Synaccess Agent
The Synaccess Agent interfaces with the power strip over ethernet to control different outlets as well as get their status.
usage: python3 agent.py [-h] [--ip-address IP_ADDRESS] [--username USERNAME]
[--password PASSWORD]
[--outlet-names OUTLET_NAMES [OUTLET_NAMES ...]]
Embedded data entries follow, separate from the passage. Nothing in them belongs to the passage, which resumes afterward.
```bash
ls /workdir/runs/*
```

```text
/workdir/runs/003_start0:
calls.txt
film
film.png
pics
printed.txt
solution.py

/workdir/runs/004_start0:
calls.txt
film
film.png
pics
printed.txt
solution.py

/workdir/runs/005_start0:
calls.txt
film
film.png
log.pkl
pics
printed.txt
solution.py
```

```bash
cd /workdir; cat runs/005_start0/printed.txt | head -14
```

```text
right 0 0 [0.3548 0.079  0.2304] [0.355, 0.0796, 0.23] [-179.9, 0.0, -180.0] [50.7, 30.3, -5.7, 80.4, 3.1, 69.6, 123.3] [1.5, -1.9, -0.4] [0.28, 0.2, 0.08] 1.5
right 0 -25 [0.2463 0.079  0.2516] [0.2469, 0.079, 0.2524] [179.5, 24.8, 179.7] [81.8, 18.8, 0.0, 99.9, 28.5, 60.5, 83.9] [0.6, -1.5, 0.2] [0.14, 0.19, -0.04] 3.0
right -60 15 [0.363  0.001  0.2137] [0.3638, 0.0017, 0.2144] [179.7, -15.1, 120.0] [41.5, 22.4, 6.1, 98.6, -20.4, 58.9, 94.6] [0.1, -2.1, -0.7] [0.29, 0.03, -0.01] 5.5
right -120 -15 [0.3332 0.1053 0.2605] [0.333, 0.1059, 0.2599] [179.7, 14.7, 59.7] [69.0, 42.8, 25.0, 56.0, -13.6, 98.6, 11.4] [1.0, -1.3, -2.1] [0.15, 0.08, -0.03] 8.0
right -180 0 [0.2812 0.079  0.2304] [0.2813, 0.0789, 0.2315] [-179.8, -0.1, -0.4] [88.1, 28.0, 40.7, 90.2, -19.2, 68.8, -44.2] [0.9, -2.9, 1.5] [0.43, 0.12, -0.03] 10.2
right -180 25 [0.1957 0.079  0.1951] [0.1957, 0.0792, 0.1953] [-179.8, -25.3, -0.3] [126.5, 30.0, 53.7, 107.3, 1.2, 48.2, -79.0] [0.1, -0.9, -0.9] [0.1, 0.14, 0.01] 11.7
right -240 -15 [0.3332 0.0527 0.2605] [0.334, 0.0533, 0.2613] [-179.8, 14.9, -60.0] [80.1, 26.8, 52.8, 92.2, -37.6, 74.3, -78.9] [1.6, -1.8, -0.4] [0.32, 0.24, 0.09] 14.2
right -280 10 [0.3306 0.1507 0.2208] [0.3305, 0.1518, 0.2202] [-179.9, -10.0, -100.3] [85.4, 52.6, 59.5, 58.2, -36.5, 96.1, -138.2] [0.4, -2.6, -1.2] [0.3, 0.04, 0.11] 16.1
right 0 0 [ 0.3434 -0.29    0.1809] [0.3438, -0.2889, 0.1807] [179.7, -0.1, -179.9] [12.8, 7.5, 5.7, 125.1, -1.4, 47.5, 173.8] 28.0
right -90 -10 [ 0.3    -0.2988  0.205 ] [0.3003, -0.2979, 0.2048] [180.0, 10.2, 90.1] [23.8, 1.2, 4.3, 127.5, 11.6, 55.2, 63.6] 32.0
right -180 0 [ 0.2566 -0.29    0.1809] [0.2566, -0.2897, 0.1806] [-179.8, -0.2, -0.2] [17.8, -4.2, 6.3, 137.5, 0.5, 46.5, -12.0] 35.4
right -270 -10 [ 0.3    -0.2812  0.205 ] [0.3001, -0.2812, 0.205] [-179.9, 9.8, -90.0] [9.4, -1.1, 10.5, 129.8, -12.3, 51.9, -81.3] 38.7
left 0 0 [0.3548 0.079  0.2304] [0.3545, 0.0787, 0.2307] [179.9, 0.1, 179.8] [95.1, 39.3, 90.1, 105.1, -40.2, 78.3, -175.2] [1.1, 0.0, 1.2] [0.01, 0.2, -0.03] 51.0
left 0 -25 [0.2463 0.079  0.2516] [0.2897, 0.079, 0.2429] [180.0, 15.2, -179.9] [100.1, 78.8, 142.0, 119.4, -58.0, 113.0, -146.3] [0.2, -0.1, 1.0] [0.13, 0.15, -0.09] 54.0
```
[--num-outlets NUM_OUTLETS]
Agent Options
- --ip-address
IP address for the device.
- --username
Username credential to login to device.
- --password
Password credential to login to device.
- --outlet-names
List of outlet names.
- --num-outlets
Number of outlets for the device.
Default: 5
Configuration File Examples
Below are configuration examples for the ocs config file and for running the Agent in a docker container.
OCS Site Config
To configure the Synaccess Agent we need to add a Synaccess Agent block to our ocs configuration file. Here is an example configuration block using all of the available arguments:
{'agent-class': 'SynaccessAgent',
'instance-id': 'synacc',
'arguments':[
['--ip-address', '10.10.10.8'],
['--username', 'admin'],
['--password', 'admin'],
['--outlet-names', ['outlet1', 'outlet2', 'outlet3', 'outlet4', 'outlet5']]
]}
Docker Compose
The Synaccess Agent should be configured to run in a Docker container. An example docker-compose service configuration is shown here:
ocs-synacc:
image: simonsobs/socs:latest
hostname: ocs-docker
network_mode: "host"
environment:
- INSTANCE_ID=synacc
volumes:
- ${OCS_CONFIG_DIR}:/config:ro
Since the agent within the container needs to communicate with hardware on the
host network you must use network_mode: "host"
in your compose file.
Agent API
- class socs.agents.synacc.agent.SynaccessAgent(agent, ip_address, username, password, outlet_names=None, num_outlets=5)[source]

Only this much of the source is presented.